5 – La liberté d’administration locale et régionale  

  • De façon générale les collectivités territoriales veulent pouvoir gérer des problèmes difficiles en étant autonomes. Elles ont des responsabilités fortement accrues pour la fourniture des services publics, dans un contexte où l’Etat leur transfère les responsabilités et où les besoins sont en pleine mutation.

-         Réformes de décentralisation et redistribution des services publics locaux vers les collectivités territoriales (du UK aux PECOS…) Evaluation nécessaire. Problèmes multiples. Exemple France (niveaux, ressources, statuts). Cas tchèque : un « chaos » légal (bureaucratie étatique vs autonomie des collectivités territoriales).

-         Développement des intercommunalités (non sans problèmes).

-         Crise des finances publiques de l’Etat. Les collectivités territoriales face aux BF.

-         Immense problème du devenir des fonctions publiques.

-         Développer des compétences (pour gérer soi-même ou pour le contrôle de délégation).

-         Concevoir les relations aux utilisateurs. On peut s’appuyer sur les Chartes, les associations, et le droit européen du consommateur et de l’environnement.

-         Dé-intégration des monopoles nationaux: les collectivités territoriales peuvent choisir leurs fournisseurs au niveau de la distribution d’énergie et les prestataires de transports.  

 

  • L’Union agit essentiellement via les politiques régionales mais leur avenir est incertain.

-         Le rôle des fonds structurels pour inciter à bâtir des projets de développement et pour la modernisation administrative a été très important. Par contre il est très limité pour les services publics locaux (sauf  transfrontaliers).
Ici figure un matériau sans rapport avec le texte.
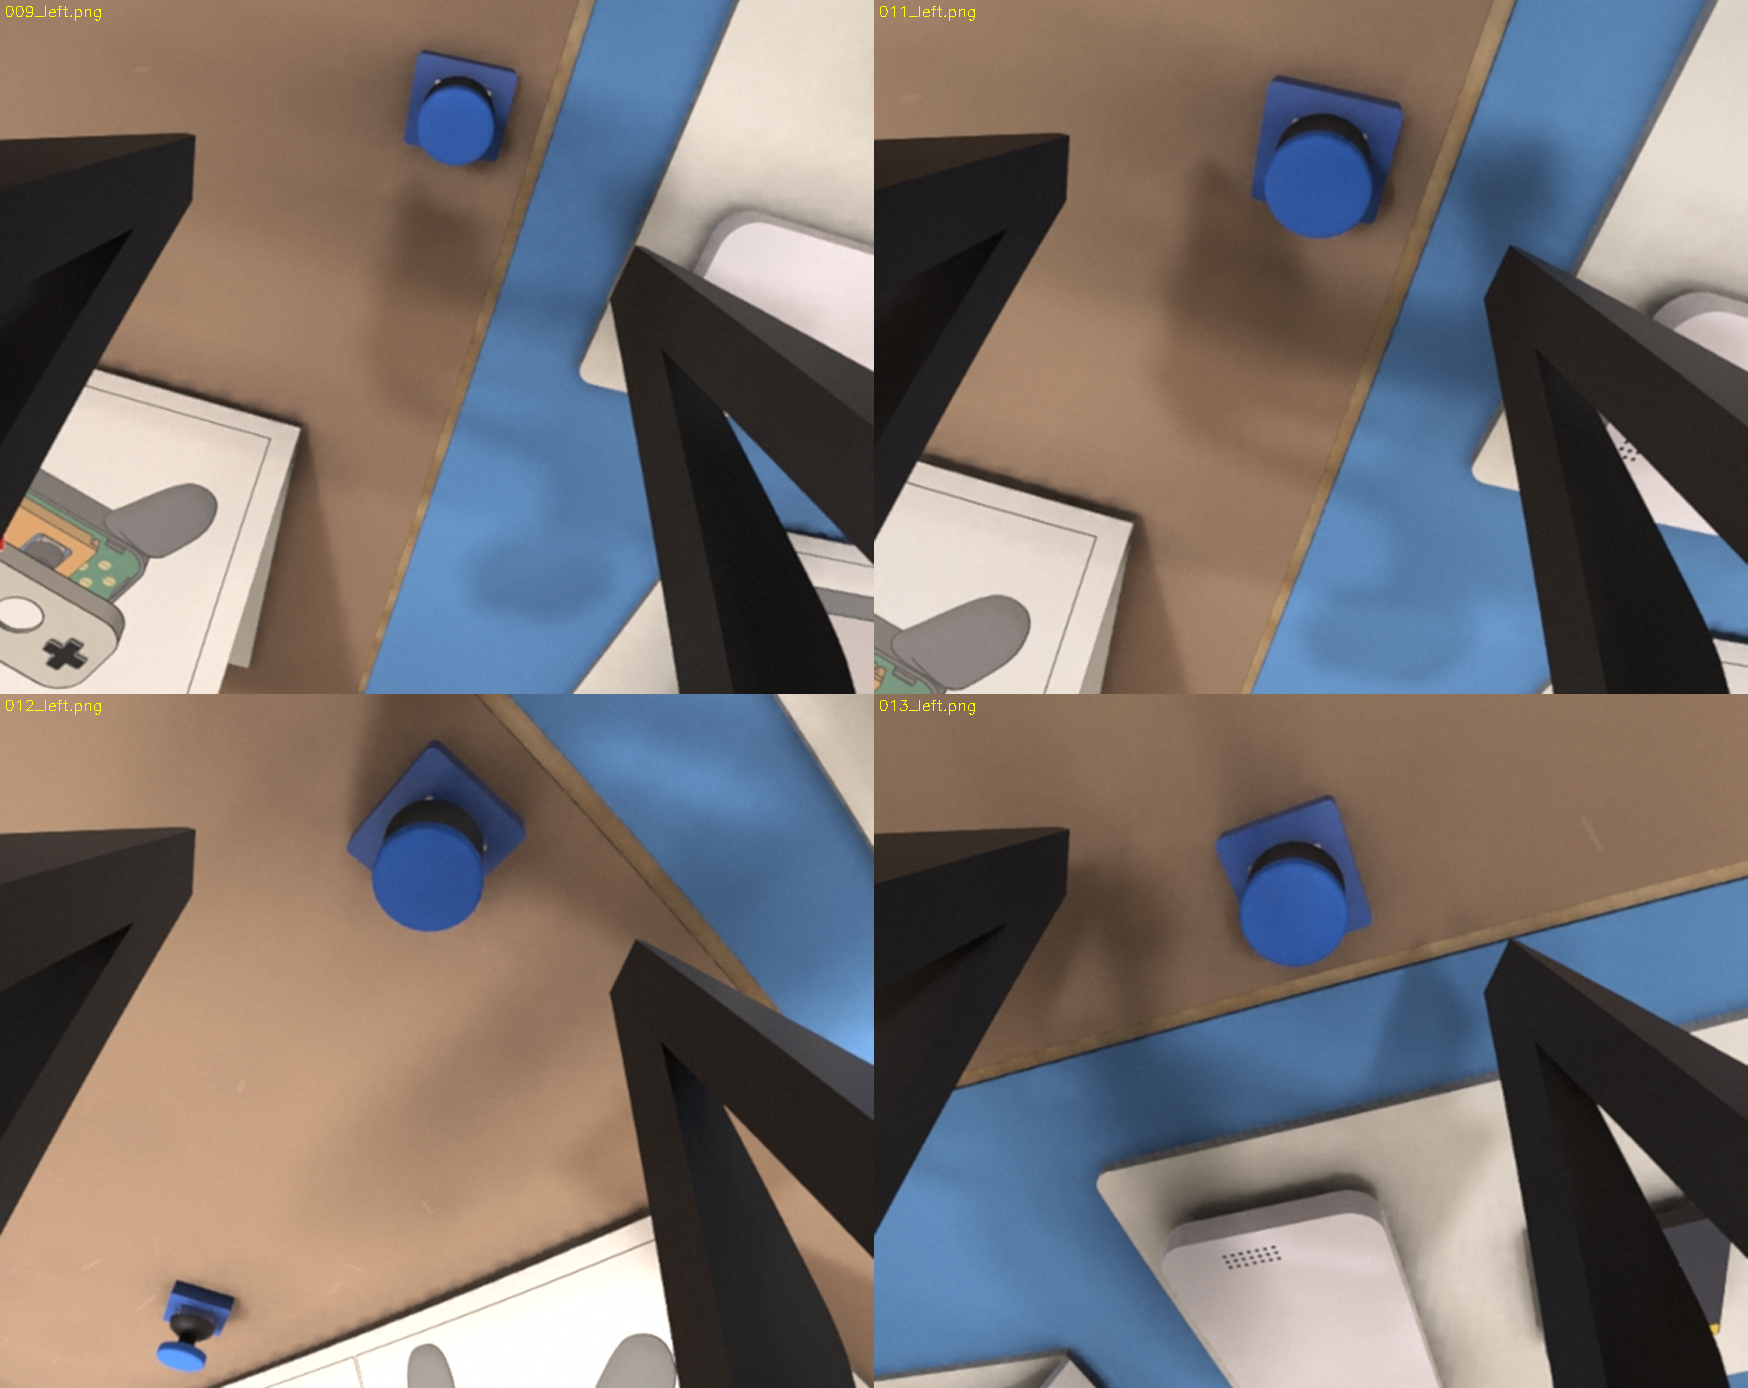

-         L’objectif de cohésion sociale et territoriale dans la Stratégie de Lisbonne a conduit à une nouvelle réflexion sur les politiques régionales.  

-         Malheureusement, le recul du budget européen s’accompagne de risques de renationalisation des politiques régionales

-         Fin du zonage et préconisation du mainstreaming dans les programmes nationaux. Les villes les plus fortes et compétentes auront la part belle. Il est indispensable de se grouper pour pouvoir négocier les plans nationaux.

-         Déplacement des OSP vers les réseaux et formation de réseaux européens : le positionnement des villes et régions dans les tracés est très important.

 

  • La relation des collectivités territoriales à l’Europe est en début de construction.

-         Revaloriser et reconcevoir la coopération décentralisée.

-         Les échanges de bonnes pratiques devraient pouvoir prendre appui sur un cadre européen de comparaison et d’incitation.

-         Le projet de Constitution est favorable aux collectivités territoriales.

-         La place du CCRE et des associations dans les processus décisionnels.

 

  • Participer à des  associations de communes fortes et organisées est indispensable

-         Mutualiser des connaissances.

-         Créer des interfaces au sein de l’Etat national, et dans la relation à l’UE.

-         Créer des compétences et des capacités d’action pour faire éclore des projets : ça ne s’invente pas.

-         Nécessité de liens entre collectivités territoriales et acteurs socio-économiques.

-         Entrer dans les réseaux européens et les consolider.